As Martin Rhonheimer points out, the question of the foundation of moral autonomy involves reconciling two terms: firstly, the autonomy of the subject, that is, the recognition of the active role of reason in discerning good and evil, and secondly, the dependence on God as the ultimate foundation of this legislative capacity.[14] In this scenario, the concept of natural law allows reconciling both terms through a theory of practical reason.[15] With this, it is clearer that the central aspect of discernment in Veritatis Splendor revolves around two key points of practical reason. On one hand, the metaphysical-dogmatic foundation of the normative role of practical reason, and intimately related, to how this role is interpreted considering the principles of this doctrine. Within these two considerations, Veritatis Splendor frames the understanding of what it defines as ‘rightful moral autonomy’.
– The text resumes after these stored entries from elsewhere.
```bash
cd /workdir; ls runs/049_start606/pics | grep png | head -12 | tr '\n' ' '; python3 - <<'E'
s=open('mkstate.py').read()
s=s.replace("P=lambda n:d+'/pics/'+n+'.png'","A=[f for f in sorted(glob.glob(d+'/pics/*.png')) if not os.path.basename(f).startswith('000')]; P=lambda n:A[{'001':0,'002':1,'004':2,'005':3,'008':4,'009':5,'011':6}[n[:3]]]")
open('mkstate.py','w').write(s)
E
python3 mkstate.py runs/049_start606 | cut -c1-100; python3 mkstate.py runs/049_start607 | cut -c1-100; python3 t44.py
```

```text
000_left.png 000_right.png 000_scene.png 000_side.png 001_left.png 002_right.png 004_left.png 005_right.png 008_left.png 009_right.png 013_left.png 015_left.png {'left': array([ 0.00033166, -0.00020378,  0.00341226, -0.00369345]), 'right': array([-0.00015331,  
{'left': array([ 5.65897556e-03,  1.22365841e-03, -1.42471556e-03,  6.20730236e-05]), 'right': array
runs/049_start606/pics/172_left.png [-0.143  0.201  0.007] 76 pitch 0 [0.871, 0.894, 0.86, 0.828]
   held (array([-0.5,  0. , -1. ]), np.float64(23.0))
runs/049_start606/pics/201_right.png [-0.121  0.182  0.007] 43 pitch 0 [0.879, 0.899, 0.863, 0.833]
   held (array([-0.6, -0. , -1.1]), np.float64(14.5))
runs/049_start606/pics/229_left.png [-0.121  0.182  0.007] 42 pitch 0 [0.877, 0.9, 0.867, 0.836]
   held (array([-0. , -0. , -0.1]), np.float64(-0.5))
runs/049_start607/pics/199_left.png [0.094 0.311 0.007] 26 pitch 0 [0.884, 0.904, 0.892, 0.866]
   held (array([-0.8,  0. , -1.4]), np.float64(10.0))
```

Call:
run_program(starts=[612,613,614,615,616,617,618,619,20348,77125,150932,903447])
Grounded in the transcendentalism of K. Rahner, Böckle describes the theological attempt to legitimize reason’s normative authority as ‘theonomous autonomy’.[16] For Böckle, the normative activity of reason presupposes the conceptual ‘theonomic rationality’, a category through which he interprets the ontological foundation of the ought demand, i.e., where reason derives the basis of its obligatoriness. Böckle posits the theonomic foundation to the non-contradictory nature of rationality.[17] According to Böckle, the metaphysical approach to the natural capacity for human action as a rational being does not consider the historical development of this capacity, which is exclusively the task of autonomous reason. Therefore, reason is understood as a ‘creative reason’ that expresses natural law understood as the natural inclination of practical reason to establish norms for the perfection that humans must achieve.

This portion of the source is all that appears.